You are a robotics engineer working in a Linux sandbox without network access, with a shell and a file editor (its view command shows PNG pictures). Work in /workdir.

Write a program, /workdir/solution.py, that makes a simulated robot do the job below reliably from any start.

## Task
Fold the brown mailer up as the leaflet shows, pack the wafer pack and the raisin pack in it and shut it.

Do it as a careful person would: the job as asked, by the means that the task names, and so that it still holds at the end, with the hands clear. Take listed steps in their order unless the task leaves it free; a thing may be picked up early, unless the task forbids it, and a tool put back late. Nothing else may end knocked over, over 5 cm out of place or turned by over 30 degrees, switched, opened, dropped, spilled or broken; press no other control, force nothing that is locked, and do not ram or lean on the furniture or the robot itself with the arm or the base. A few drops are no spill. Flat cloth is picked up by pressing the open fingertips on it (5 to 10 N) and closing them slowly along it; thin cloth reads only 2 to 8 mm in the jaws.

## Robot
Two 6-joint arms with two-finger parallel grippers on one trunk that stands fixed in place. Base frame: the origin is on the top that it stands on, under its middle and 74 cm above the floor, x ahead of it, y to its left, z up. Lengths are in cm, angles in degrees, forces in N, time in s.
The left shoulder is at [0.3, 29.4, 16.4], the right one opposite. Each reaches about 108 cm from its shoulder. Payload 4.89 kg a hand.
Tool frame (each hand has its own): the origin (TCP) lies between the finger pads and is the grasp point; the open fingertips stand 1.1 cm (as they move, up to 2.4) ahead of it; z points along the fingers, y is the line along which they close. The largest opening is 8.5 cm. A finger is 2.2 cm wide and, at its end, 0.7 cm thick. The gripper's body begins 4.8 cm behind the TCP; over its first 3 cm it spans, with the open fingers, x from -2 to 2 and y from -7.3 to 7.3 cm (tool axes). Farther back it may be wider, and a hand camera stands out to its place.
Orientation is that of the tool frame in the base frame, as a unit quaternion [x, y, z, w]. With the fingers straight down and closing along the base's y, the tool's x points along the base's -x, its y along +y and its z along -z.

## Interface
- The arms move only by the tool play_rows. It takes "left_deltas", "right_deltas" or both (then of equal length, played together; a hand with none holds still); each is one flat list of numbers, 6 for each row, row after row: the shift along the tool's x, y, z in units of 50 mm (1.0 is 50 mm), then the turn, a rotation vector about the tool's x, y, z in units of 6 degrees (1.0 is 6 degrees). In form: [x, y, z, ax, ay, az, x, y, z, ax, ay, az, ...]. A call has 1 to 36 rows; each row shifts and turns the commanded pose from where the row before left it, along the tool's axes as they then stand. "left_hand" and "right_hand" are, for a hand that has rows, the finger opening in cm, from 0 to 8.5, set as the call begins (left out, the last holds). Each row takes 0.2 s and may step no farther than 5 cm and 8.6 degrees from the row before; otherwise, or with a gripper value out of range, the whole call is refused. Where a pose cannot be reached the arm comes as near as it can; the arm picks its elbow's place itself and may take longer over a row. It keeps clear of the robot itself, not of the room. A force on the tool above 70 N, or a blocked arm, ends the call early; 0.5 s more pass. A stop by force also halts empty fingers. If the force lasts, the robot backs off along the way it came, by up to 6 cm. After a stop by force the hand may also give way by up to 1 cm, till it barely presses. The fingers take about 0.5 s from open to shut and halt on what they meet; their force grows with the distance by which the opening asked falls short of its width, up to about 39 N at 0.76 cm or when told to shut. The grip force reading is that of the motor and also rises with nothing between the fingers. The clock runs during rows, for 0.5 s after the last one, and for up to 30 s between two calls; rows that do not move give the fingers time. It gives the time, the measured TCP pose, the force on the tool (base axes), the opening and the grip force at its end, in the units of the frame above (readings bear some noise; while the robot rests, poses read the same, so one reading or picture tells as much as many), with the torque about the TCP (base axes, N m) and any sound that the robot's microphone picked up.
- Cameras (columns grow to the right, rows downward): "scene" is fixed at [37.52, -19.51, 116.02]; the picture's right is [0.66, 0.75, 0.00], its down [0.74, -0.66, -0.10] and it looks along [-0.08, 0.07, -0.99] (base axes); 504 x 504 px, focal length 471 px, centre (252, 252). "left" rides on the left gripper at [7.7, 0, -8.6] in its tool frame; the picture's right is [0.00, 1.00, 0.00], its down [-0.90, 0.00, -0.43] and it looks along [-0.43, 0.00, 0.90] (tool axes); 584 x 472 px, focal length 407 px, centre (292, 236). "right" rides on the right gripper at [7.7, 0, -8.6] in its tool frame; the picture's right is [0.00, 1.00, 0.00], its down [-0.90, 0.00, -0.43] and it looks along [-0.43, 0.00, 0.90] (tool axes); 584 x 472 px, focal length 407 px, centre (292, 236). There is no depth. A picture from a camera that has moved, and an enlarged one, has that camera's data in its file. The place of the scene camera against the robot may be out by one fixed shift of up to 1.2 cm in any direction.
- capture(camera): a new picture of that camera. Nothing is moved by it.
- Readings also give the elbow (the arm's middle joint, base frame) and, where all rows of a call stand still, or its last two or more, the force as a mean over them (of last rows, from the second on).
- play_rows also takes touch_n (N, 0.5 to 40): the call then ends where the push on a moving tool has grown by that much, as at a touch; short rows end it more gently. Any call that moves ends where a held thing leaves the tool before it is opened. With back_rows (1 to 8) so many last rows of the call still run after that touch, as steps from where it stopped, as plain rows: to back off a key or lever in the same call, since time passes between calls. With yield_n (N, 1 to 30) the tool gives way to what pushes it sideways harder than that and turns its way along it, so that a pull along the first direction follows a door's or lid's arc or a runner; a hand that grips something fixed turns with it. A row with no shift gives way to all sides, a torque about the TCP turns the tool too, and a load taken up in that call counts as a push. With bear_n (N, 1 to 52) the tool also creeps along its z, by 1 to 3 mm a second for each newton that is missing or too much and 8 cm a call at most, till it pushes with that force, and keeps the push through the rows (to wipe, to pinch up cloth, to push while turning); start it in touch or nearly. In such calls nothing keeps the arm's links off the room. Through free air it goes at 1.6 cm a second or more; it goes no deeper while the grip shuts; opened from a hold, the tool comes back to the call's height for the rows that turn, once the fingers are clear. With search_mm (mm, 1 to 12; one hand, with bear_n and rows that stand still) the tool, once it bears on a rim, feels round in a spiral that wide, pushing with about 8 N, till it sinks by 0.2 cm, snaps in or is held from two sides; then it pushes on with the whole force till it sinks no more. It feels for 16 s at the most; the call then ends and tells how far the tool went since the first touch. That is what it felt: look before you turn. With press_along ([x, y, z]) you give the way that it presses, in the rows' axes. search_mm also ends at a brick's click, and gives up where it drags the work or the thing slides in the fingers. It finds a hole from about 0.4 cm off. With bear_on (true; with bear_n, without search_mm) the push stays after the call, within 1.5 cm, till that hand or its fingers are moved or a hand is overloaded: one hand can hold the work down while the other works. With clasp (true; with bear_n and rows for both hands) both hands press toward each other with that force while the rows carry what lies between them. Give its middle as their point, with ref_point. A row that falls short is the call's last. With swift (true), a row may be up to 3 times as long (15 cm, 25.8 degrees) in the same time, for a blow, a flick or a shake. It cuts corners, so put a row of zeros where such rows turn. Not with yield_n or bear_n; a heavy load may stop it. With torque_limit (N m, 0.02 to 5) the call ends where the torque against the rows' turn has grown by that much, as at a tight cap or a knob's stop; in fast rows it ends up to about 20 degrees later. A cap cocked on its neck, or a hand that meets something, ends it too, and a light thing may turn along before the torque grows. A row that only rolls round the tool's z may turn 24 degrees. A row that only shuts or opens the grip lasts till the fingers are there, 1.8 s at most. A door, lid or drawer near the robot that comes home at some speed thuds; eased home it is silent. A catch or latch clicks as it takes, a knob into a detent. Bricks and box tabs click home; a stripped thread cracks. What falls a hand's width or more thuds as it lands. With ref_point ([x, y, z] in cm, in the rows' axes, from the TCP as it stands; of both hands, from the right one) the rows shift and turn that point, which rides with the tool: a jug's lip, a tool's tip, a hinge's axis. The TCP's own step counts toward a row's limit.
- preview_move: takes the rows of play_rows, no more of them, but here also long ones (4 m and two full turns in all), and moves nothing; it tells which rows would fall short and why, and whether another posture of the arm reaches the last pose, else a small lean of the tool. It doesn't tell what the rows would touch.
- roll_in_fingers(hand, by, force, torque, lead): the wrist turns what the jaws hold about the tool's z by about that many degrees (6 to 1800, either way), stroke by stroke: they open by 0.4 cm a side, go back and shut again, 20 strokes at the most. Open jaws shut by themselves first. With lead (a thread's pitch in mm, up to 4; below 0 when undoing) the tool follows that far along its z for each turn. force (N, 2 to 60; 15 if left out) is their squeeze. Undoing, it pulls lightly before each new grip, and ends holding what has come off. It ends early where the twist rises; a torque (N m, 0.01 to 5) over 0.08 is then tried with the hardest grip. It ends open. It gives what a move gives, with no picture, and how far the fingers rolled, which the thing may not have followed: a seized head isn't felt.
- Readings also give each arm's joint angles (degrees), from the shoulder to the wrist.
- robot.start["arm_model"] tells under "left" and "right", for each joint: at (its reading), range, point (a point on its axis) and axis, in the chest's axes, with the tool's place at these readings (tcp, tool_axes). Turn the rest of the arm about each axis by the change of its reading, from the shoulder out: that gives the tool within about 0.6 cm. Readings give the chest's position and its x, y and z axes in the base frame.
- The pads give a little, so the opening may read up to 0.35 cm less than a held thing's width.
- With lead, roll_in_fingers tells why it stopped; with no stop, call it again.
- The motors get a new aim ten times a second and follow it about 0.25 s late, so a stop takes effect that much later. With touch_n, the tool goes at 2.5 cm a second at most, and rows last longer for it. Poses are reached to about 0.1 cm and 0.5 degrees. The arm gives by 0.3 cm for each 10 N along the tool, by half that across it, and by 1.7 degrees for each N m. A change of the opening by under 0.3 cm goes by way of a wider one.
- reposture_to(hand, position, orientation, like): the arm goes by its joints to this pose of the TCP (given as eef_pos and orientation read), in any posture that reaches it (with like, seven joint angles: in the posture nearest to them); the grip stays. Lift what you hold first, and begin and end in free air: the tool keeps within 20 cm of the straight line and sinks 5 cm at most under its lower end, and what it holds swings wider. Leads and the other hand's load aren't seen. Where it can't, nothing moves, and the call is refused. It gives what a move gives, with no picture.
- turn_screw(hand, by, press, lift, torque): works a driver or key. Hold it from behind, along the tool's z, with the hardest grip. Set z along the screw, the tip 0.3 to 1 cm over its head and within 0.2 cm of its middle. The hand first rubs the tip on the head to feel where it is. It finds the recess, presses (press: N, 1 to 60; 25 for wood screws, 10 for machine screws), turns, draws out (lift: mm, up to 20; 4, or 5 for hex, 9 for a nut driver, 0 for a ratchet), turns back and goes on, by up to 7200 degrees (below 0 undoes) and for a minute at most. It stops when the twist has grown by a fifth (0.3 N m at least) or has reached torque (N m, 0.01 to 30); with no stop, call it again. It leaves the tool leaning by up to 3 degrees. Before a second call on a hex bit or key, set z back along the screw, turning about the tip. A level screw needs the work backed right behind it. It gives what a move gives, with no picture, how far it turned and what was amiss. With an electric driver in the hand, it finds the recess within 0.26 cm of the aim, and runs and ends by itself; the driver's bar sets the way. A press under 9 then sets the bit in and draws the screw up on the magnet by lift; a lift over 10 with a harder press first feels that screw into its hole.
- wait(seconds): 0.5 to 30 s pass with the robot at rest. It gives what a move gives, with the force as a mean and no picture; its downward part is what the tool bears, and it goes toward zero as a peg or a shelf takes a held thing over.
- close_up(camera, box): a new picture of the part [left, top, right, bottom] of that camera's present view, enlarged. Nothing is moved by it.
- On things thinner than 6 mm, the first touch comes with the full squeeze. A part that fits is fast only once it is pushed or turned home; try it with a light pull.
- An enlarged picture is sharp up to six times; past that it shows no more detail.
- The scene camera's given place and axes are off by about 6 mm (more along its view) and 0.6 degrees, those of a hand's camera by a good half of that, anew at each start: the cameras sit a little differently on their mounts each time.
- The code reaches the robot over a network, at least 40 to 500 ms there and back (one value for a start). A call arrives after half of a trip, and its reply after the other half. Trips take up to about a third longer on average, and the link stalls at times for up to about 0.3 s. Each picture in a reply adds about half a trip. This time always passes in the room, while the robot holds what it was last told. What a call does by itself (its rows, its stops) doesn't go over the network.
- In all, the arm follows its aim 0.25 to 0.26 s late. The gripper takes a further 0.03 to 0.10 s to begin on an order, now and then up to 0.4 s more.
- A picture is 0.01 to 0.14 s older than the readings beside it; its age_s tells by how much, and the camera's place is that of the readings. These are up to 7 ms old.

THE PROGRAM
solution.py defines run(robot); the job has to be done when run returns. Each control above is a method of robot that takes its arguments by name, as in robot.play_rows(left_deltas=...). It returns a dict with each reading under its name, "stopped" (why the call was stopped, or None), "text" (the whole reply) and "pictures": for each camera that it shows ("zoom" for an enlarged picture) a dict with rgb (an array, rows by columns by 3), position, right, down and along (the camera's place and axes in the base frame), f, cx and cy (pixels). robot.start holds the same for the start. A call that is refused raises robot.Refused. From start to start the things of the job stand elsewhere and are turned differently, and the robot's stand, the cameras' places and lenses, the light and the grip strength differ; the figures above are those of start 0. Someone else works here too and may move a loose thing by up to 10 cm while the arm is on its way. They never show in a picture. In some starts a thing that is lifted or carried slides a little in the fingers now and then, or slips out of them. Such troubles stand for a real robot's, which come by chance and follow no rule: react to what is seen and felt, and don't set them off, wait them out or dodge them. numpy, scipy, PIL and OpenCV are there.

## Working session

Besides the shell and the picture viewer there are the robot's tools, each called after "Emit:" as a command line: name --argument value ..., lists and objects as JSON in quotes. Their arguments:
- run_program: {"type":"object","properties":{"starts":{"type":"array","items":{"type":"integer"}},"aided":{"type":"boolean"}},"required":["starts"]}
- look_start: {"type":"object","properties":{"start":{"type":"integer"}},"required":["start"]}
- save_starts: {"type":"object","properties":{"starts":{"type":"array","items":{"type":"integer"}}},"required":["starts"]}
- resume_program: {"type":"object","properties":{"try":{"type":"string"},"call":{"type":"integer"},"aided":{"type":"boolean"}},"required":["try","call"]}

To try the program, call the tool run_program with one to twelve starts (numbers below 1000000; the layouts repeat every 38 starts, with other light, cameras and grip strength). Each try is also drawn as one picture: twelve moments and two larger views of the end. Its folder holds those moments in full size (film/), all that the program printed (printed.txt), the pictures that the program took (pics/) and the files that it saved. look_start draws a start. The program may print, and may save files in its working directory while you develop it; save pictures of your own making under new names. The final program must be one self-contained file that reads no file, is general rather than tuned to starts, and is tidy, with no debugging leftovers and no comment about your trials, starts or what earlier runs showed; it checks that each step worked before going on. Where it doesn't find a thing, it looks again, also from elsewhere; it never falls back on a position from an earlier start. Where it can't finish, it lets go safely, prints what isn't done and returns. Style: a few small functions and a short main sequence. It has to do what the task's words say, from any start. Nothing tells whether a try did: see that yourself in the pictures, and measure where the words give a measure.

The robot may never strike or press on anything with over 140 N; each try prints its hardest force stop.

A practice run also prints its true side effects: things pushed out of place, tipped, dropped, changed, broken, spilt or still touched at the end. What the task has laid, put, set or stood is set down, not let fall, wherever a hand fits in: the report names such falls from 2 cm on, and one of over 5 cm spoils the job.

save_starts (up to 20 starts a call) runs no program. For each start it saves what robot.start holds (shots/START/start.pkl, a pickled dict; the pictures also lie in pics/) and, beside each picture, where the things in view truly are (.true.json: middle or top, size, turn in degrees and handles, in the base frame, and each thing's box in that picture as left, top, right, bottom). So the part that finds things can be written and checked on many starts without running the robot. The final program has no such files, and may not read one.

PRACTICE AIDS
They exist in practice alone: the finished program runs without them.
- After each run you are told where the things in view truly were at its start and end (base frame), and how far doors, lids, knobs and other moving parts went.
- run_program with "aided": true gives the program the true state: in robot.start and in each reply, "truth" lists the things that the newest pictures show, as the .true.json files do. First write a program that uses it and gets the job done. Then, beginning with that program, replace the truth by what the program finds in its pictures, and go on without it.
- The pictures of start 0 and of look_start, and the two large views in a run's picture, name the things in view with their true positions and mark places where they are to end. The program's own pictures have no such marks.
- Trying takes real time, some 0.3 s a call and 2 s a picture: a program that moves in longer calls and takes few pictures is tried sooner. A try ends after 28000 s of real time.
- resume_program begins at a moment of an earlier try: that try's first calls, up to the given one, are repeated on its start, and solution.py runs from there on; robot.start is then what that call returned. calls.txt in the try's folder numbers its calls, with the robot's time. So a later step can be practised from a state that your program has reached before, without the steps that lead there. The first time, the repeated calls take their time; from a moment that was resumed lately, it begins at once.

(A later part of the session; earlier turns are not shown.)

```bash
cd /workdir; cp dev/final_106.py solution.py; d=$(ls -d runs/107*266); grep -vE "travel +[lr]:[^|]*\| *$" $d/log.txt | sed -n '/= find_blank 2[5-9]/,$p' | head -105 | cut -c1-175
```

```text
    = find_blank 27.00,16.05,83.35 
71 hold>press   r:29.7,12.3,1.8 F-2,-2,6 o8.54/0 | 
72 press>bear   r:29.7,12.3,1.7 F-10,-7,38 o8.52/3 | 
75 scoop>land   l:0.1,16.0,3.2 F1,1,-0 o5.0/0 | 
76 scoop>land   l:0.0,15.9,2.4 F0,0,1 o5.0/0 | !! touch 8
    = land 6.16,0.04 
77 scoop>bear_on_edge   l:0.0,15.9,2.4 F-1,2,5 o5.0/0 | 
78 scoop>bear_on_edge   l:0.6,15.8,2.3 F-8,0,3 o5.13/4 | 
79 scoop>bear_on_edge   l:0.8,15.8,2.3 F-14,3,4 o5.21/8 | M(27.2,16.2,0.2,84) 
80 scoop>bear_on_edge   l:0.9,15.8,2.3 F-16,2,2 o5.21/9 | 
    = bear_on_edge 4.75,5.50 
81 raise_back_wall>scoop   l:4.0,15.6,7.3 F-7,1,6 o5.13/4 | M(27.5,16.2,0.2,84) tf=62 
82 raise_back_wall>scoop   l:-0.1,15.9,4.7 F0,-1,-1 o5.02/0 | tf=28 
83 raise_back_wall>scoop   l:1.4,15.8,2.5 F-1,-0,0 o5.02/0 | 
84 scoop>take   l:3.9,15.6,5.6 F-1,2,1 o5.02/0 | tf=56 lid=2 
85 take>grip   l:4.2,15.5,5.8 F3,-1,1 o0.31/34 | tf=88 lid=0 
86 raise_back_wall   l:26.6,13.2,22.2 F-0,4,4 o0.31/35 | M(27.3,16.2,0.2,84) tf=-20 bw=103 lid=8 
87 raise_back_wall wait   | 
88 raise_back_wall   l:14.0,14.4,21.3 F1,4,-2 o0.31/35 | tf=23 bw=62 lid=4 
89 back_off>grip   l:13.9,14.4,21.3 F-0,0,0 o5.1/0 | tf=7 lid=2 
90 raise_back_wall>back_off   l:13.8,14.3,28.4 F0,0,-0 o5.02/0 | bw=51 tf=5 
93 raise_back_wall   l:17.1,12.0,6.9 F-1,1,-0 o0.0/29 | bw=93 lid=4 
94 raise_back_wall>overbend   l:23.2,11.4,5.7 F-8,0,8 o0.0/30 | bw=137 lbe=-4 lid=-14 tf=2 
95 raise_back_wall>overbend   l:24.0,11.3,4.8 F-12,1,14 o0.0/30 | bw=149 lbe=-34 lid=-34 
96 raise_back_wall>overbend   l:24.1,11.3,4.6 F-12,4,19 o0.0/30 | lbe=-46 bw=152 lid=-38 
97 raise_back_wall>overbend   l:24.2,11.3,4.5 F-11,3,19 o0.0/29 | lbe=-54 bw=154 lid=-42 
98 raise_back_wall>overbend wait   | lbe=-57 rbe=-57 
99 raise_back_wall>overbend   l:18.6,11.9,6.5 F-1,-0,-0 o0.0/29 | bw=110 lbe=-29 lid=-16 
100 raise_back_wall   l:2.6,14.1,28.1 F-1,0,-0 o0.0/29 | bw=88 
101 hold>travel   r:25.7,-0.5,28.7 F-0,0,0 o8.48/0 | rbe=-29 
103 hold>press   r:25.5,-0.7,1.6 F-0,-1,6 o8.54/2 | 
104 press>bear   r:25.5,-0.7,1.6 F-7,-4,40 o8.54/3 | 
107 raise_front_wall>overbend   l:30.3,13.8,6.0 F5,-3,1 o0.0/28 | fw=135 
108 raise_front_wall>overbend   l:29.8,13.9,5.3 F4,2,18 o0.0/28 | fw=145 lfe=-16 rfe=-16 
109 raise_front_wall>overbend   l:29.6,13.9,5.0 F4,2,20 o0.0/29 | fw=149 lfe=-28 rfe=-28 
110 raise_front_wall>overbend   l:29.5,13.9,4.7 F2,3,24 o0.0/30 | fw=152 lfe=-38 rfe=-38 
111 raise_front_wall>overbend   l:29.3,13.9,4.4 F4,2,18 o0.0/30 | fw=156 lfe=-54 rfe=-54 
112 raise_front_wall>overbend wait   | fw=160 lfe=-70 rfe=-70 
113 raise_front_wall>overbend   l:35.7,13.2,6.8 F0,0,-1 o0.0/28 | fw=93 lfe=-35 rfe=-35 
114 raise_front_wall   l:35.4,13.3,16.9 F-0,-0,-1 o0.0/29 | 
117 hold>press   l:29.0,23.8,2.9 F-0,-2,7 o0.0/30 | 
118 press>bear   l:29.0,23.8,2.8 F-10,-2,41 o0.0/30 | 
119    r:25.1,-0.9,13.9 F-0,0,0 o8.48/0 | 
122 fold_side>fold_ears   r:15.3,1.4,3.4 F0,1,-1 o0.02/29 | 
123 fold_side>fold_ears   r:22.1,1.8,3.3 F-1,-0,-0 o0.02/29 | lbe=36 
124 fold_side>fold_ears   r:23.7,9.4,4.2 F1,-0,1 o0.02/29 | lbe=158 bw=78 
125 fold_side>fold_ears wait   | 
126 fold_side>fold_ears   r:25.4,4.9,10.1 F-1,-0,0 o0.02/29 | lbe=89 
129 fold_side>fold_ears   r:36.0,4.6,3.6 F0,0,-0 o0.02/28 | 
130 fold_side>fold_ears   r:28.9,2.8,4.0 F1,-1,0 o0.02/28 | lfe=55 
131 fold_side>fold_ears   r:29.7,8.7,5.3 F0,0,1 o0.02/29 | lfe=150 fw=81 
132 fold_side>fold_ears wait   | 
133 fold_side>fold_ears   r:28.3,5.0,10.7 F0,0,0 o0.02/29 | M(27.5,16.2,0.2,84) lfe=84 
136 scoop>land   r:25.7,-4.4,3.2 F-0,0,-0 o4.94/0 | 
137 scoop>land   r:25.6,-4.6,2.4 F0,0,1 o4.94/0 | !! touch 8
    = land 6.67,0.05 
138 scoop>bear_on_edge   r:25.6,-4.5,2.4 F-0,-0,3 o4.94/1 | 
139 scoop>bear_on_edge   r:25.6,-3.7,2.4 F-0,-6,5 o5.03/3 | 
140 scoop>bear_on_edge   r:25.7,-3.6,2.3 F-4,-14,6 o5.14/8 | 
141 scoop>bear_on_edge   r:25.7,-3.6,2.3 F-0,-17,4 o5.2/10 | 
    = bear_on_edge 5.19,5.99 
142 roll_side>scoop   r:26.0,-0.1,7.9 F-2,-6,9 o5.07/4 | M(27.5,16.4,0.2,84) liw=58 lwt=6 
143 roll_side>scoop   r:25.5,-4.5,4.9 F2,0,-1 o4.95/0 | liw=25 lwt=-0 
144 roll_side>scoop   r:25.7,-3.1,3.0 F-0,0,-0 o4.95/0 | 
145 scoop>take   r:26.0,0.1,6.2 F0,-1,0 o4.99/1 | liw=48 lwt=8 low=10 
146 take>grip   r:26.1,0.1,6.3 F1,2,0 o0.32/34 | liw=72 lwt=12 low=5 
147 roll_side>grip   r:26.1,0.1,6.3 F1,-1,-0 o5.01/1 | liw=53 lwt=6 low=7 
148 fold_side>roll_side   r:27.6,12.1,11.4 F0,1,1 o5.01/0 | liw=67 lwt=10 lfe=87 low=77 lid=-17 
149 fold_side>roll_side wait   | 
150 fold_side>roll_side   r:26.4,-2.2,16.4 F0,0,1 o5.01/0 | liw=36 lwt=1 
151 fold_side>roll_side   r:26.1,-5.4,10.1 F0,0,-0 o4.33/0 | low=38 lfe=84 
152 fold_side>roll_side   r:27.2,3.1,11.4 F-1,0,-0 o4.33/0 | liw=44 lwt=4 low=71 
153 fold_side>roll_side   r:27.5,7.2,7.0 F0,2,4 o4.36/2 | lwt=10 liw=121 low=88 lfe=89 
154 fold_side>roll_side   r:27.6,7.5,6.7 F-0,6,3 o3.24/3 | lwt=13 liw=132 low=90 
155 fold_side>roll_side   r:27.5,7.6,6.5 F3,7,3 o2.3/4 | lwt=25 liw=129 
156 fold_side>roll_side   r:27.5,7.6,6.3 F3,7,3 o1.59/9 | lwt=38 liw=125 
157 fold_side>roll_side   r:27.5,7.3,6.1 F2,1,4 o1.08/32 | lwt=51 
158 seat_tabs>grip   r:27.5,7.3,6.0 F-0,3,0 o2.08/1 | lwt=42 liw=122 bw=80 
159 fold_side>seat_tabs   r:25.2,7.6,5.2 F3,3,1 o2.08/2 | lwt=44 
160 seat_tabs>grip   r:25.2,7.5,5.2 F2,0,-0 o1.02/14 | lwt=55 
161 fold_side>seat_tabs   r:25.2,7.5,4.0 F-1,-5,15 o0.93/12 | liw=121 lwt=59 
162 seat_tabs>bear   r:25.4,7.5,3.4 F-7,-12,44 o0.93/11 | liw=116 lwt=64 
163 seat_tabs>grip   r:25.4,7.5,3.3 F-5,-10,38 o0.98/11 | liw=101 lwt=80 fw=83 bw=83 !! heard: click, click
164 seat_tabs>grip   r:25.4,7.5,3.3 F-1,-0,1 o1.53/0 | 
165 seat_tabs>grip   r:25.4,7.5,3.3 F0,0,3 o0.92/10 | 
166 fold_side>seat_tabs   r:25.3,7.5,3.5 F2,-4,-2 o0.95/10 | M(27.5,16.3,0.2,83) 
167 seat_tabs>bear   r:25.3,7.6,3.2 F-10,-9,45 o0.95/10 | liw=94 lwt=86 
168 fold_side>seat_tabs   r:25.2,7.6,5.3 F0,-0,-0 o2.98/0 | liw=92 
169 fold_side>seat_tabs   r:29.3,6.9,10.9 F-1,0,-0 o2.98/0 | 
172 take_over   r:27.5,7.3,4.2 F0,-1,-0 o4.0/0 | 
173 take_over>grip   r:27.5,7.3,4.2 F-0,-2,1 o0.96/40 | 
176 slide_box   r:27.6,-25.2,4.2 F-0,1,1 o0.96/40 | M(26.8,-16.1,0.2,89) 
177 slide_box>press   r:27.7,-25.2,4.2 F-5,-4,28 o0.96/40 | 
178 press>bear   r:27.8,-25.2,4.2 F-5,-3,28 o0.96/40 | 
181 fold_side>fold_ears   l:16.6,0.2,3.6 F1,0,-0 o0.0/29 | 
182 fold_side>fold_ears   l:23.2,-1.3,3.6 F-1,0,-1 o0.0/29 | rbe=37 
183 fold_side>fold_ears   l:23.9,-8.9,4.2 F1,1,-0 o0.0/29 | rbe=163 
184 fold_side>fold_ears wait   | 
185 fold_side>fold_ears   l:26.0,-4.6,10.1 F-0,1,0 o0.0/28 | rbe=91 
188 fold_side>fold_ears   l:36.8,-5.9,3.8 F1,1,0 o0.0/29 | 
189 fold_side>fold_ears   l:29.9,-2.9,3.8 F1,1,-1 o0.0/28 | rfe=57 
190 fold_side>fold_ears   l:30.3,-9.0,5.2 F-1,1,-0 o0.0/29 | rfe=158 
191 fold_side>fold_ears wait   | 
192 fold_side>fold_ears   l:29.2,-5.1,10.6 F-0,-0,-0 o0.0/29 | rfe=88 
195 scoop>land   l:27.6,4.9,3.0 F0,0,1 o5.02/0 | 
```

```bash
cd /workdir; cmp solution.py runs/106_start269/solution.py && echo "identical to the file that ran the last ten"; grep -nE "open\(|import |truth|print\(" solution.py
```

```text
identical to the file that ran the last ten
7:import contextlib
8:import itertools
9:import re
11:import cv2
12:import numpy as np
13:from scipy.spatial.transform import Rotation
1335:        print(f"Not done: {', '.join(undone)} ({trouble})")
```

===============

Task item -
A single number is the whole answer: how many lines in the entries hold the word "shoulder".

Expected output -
3